Quelle pusillanimité ! ne pas se suffire à soi-même… Pauvre sang latin (pauvre et si riche) qui d’abord bat d’amour !

Dieu m’est témoin : toute ma jeunesse, je l’ai passée à vouloir être seul, à combattre cette sensibilité impitoyable. Pour cela, j’ai quitté ma ville natale, je me suis enivré de Paris comme d’une puissante liqueur, j’ai parcouru le vaste univers, savourant les vers désillusionnants de Baudelaire :

Comme le monde est grand à la clarté des lampes !
Aux yeux du souvenir que le monde est petit !

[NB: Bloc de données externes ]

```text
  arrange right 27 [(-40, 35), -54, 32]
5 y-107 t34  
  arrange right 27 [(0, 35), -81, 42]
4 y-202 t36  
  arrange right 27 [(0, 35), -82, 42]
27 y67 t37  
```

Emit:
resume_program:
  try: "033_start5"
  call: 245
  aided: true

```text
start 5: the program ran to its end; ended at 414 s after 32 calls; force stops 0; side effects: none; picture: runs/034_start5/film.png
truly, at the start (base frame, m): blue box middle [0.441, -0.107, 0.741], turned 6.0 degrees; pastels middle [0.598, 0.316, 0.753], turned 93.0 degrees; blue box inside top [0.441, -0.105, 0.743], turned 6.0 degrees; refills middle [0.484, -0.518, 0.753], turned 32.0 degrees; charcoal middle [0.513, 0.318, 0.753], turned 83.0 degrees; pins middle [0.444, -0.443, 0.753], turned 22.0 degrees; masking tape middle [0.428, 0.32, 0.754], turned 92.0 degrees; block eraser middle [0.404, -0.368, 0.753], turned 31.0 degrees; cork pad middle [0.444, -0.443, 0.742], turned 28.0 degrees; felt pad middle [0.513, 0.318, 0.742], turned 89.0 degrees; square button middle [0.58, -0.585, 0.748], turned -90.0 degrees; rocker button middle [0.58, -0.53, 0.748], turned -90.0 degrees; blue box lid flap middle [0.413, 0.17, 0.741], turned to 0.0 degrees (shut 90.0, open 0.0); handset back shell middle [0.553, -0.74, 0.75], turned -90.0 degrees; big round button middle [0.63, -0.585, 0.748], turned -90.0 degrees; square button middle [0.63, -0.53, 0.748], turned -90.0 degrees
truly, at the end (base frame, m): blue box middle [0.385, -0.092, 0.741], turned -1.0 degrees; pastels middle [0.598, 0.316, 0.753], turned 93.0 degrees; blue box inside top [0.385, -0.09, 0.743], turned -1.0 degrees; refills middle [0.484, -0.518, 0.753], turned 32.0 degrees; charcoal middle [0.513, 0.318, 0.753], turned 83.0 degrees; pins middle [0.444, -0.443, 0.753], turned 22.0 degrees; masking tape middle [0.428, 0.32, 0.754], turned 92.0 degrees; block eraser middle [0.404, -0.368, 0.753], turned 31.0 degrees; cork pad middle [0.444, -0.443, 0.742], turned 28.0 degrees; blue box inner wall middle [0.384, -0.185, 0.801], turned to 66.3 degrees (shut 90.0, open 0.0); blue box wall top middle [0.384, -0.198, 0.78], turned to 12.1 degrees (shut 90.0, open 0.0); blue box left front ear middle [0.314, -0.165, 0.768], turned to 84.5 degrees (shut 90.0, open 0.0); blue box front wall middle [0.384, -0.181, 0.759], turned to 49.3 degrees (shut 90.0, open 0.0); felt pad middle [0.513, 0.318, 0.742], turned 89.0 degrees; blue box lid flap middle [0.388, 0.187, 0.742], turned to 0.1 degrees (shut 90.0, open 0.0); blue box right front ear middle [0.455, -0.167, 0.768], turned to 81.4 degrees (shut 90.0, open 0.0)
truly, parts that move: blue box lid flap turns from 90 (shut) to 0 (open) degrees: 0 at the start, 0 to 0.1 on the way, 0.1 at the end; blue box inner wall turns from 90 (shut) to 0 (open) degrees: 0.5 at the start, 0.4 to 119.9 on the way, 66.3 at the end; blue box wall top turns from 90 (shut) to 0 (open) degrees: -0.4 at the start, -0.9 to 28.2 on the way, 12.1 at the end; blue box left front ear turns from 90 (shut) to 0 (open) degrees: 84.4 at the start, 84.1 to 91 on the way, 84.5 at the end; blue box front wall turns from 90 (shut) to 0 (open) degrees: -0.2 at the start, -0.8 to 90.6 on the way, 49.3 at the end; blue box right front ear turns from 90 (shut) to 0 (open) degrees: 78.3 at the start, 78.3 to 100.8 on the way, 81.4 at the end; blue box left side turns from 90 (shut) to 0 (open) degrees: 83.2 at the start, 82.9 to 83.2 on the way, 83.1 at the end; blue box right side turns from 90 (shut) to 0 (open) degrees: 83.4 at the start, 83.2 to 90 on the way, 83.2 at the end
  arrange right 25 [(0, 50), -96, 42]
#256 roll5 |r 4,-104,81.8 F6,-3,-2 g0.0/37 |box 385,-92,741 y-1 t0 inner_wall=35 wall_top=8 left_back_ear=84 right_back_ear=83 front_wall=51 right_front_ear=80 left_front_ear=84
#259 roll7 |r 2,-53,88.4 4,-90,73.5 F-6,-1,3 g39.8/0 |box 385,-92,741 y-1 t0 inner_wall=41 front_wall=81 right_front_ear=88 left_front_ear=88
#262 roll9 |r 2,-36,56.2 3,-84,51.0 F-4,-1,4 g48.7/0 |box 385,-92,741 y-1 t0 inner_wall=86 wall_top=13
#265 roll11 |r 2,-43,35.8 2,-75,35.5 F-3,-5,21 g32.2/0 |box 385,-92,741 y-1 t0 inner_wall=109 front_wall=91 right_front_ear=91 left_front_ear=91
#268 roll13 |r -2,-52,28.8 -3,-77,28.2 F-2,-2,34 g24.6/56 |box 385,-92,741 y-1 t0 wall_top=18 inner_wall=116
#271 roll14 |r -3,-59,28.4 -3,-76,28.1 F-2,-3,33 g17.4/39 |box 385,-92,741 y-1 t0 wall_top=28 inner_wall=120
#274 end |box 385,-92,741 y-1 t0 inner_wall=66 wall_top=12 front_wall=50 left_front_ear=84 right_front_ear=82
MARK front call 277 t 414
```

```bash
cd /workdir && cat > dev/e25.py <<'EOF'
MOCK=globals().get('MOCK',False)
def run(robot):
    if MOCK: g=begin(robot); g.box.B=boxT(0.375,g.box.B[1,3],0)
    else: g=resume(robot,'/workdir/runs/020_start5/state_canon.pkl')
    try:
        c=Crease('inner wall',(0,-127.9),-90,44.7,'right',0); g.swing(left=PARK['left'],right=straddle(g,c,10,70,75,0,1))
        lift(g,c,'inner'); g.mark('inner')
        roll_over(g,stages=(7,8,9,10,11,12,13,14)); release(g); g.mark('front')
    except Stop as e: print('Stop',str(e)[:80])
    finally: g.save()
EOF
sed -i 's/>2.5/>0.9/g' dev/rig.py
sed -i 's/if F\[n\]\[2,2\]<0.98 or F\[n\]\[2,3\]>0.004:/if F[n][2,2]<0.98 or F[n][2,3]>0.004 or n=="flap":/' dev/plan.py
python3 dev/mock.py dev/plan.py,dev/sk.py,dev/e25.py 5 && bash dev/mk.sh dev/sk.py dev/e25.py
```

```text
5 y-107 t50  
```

J’ai pleuré de joie sur l’Acropole et de douleur parmi les ruines de Thèbes ; enfin, je suis venu ici respirer la fièvre et les fumées de la mort. Hélas ! partout m’a manqué le cœur fraternel. Partout j’ai été morne et inquiet et je n’ai pu être heureux. Mais il était bon de poursuivre le rêve de solitude et de noblesse. Peu importent quelques larmes versées, si la volonté n’a pas plié devant les pires circonstances.

Mieux vaut souffrir que de céder aux fatalités, que de faillir au terrible idéal…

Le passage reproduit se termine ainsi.